Sunday, December 22, 2024

mortgage interest rate deductions

Real or Fake News?

It’s all over the news – the government is harming homeowners and real estate by wanting to do away with the mortgage interest deduction (MID). From major real estate portals to the National Association of Realtors’ website, hand wringing rules the day.

Is it fake news, the truth or are the reports somewhere in between?

A little history

Before 1986, all interest on all loans (even credit card bills), regardless of purpose, was tax deductible. The Tax Reform Act of 1986 (TRA86) did away with all of those deductions, with the exception of mortgage interest.

Interestingly, the TRA86 was touted very much the same way today’s tax reform efforts are – as a way to simplify the tax code and do away with tax loopholes.

To itemize or not to itemize

To take advantage of the MID, a taxpayer must itemize deductions. For itemizing to make sense, his or her deductions must exceed the standard deduction. These deductions include the MID as well as charitable contributions, medical expenses, property taxes, state and local income taxes and others.

Now, if you itemize deductions you know that it isn’t as cut and dried as it seems. The charitable contribution deduction, for instance, carries a cap. And, filers can deduct only the amount of medical expenses that exceed 10 percent of their adjusted gross income (7.5 percent if the filer or spouse is 65 or older).

This restriction allows only 19 percent of taxpayers who itemize to claim the medical expense deduction, according to Matthew Frankel at motleyfool.com.
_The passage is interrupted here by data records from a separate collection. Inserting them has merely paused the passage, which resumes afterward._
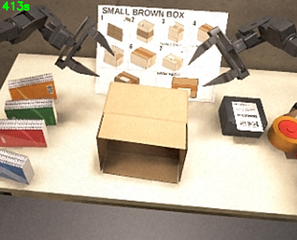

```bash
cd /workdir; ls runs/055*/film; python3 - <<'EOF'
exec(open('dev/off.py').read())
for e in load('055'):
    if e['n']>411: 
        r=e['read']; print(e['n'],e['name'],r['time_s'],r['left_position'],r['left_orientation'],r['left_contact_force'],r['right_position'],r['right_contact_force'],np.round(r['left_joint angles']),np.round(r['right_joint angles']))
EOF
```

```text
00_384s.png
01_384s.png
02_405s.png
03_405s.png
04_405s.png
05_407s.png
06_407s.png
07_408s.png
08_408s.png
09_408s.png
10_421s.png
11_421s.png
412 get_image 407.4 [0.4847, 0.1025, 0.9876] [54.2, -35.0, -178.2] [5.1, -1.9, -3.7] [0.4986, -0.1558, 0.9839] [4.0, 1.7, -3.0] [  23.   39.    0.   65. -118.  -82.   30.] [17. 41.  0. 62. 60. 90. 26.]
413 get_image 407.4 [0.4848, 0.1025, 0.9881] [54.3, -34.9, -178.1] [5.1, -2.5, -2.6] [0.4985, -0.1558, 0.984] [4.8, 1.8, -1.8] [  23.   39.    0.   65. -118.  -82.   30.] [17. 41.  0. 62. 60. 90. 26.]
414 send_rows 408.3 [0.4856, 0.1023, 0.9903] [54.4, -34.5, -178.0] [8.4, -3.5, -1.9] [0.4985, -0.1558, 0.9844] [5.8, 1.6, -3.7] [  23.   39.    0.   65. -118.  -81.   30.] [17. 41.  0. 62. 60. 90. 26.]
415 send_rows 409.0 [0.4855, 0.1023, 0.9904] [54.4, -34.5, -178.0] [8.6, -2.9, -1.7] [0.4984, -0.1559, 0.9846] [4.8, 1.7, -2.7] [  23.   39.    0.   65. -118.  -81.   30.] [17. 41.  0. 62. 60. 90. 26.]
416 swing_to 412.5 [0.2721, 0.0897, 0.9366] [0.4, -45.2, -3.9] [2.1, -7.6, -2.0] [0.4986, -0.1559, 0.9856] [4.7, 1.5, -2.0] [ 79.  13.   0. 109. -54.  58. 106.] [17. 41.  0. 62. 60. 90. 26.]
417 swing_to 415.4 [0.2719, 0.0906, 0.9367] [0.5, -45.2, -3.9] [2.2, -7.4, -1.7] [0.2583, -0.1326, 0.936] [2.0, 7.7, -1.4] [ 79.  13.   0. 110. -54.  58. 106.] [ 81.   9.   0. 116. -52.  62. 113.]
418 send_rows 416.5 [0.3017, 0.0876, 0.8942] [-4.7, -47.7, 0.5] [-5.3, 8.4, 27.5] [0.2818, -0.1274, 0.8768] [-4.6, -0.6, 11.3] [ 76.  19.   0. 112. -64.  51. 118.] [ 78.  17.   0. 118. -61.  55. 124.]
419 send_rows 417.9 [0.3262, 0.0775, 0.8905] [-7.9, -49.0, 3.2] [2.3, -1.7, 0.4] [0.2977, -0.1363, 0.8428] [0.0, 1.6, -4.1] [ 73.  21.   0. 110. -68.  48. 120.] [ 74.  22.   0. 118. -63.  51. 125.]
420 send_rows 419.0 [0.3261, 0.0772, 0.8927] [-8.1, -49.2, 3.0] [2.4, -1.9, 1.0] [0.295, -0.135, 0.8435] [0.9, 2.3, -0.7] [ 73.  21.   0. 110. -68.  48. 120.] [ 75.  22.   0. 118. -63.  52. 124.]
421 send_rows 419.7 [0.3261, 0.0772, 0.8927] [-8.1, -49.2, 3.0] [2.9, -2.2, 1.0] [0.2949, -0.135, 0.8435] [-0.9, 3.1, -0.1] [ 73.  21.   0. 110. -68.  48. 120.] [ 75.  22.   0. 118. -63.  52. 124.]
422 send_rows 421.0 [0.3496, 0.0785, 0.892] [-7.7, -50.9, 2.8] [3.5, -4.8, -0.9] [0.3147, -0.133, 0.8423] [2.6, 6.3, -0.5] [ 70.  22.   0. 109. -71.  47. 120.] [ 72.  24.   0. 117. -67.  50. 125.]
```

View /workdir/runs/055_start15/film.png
It is very difficult for the average middle class American to come up with enough in itemized deductions to beat the standard deduction. In fact, only about 30 percent of taxpayers itemize deductions.

The reality

Here are the stats:

  • About two-thirds of American households own their home.
  • Only one-fourth of homeowners claim the MID.
  • The average tax savings for households with income between $40,000 and $75,000 is just $152 a year. That’s $12.66 a month,” according to Anthony Randazzo, director of economic research at the Reason Foundation.
  • Households with earnings of more than $100,000 derive nearly 90 percent of the MID’s benefits.
  • “In 2015, the federal government spent $71 billion on the MID,” according to Derek Thompson with The Atlantic. He also calls the MID a “moral indictment of the tax code,” and the $71 billion dollars it costs this country “a public-housing policy for the rich.”
But … it incentivizes home ownership, right?

“Economists don’t agree on much, but they do agree on this: the interest deduction doesn’t do a thing for homeownership rates,” suggests Roger Lowenstein at the New York Times.
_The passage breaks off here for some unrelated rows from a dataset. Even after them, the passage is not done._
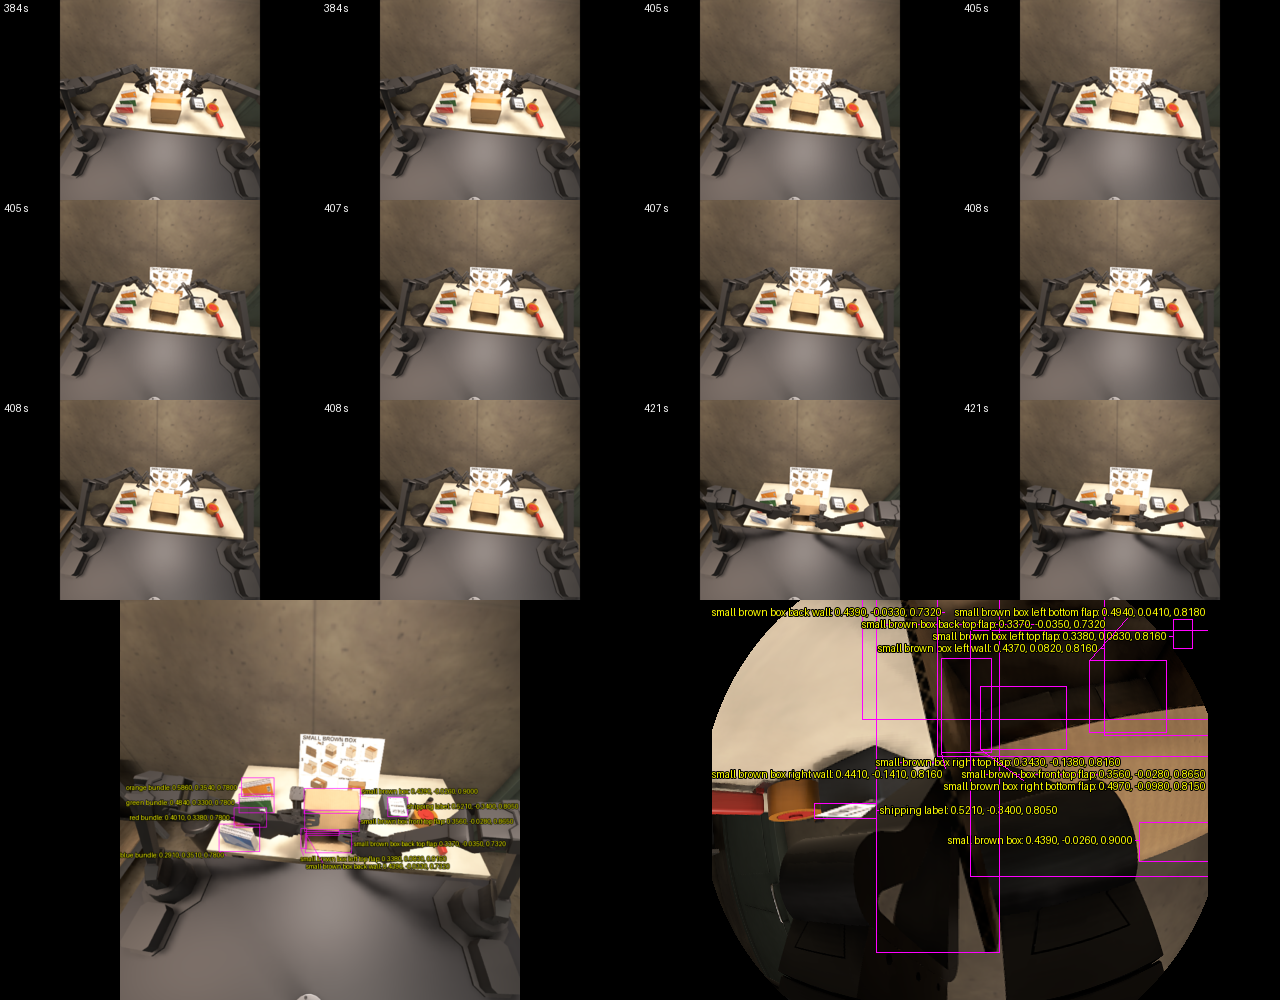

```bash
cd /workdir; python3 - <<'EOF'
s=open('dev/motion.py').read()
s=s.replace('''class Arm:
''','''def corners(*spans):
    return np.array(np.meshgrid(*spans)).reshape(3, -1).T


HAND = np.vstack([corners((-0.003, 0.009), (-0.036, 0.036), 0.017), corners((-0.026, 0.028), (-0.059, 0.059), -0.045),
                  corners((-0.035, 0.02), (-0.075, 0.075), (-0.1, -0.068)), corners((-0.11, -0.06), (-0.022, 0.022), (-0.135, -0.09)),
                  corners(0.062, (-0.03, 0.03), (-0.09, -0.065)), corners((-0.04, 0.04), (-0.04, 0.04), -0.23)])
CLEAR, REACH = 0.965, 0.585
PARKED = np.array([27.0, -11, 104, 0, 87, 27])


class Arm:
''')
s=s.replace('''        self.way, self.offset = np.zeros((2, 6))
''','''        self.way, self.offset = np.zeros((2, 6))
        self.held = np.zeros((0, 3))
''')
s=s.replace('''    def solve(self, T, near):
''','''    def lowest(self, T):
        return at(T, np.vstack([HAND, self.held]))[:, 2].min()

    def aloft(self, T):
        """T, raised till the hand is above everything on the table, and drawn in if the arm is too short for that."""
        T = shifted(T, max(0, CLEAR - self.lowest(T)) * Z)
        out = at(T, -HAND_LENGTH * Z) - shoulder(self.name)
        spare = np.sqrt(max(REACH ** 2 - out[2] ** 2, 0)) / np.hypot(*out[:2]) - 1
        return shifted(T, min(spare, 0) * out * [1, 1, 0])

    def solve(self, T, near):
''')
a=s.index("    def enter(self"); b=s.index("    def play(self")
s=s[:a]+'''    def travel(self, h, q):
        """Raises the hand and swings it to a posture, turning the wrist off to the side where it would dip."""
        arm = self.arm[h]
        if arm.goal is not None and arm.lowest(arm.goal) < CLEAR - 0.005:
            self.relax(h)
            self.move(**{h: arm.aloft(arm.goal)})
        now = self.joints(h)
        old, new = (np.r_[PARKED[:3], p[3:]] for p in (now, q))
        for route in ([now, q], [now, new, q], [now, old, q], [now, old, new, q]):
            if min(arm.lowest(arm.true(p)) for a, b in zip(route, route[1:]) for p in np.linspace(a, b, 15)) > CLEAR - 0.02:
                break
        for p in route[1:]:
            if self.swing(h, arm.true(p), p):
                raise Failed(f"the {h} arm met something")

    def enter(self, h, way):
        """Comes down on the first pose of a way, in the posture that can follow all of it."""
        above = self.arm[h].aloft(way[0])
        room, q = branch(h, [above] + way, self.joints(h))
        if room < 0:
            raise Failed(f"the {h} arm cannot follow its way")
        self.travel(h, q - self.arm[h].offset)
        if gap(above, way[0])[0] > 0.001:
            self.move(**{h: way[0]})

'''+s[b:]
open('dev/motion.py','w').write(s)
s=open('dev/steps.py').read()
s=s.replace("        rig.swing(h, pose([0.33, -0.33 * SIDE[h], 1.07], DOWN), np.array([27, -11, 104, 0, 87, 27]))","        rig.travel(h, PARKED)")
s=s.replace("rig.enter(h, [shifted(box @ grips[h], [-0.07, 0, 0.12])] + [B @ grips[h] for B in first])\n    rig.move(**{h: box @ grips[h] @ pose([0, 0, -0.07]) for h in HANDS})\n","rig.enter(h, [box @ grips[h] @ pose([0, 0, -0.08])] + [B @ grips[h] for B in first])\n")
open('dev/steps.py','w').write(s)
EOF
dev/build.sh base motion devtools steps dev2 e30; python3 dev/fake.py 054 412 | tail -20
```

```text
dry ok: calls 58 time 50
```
Remember Jonathan Gruber, the Obamacare architect? He co-authored a National Bureau of Economic Research study earlier this year that found “The mortgage deduction has a precisely estimated zero effect on homeownership.”

“One reason for this is the way the MID is structured. As mentioned earlier, a taxpayer must itemize deductions to take advantage of the MID. It is primarily the wealthy who have enough deductions that make sense to itemize.”

“The value of the deduction increases with the individual’s income tax rate so that higher income taxpayers receive more benefit than lower- and middle-income taxpayers,” according to Tim Manni at HSH.com.

Manni goes on to say that the MID encourages Americans who can afford to, to buy larger, more expensive homes, “rather than to encourage significant homeownership at low- and middle-income levels.”

Even without economists’ word for it, knowing the statistics on who actually uses the MID, common sense tells us that homeownership rates and home prices aren’t going to plummet if homeowners can’t deduct mortgage interest on their taxes.

What the MID actually does

“The MID benefits far fewer Americans than politicians and the media are letting on and, in fact, it drives up tax rates for the rest of us,” insists the National Review’s Robert VerBruggen.

Others argue that the MID subsidizes wealthy households and the money saved by doing away with it will help fund tax reform that benefits the middle class.

Whichever side you fall on over this issue, it’s important to understand the facts. Only then can you intelligently answer your clients’ questions.